Hughes and the Adirondacks — Legislature at Fort Ti
The latest in an occasional series of posts
New York Gov. Andrew Cuomo is often praised for bringing downstate legislators to the region for his Adirondack Challenge outdoor recreation events.
Gov. Charles Evans Hughes brought the entire state Legislature to Fort Ticonderoga on July 6, 1909 to celebrate the 300th anniversary of Samuel de Champlain’s discovery of the region — a feat that impressed newspaper reporter James A. Edgerton at the time.
“It would do his old French soul good to know just what a lot of fuss we are making about him (Champlain) nearly 300 years after he is dead,” Edgerton wrote in a report preserved in Institutional Scrapbook Volume 1 at Fort Ticonderoga Museum. “It is much for a mere mortal to have a president of the United States and a governor general of Canada do honor to his ashes, but to have the New York legislature journey in a body to his shore — surely that is the acme of fame!”
Members of the Legislature traveled to Ticonderoga as a group on a special train from Albany.
Most other reporters covering the event focused on President William Howard Taft, who arrived along with the French and British ambassadors on a separate special train later in the day.

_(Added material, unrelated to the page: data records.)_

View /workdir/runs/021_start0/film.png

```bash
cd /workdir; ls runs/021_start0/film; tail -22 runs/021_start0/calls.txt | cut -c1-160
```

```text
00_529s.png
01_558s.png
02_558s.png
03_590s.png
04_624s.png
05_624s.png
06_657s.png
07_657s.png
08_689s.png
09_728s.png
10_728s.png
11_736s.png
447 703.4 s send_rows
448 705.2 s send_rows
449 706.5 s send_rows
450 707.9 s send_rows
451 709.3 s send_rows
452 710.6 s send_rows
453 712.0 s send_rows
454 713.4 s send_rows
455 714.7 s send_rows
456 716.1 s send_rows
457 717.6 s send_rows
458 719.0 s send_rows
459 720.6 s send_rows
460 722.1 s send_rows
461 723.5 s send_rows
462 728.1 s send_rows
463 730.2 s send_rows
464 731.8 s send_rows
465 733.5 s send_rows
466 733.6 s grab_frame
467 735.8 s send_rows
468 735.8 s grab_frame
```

“As I sat here listening to the interesting remarks of the ambassador from France and the ambassador from England, I could not but congratulate the United States on the implied compliment that these two countries have paid to her by sending here, as the personal representatives of their respective executives, men so distinguished in literature, in history, in statesmanship, and in diplomacy,” Taft began his speech, according to a July 9, 1909 report in the Troy Record.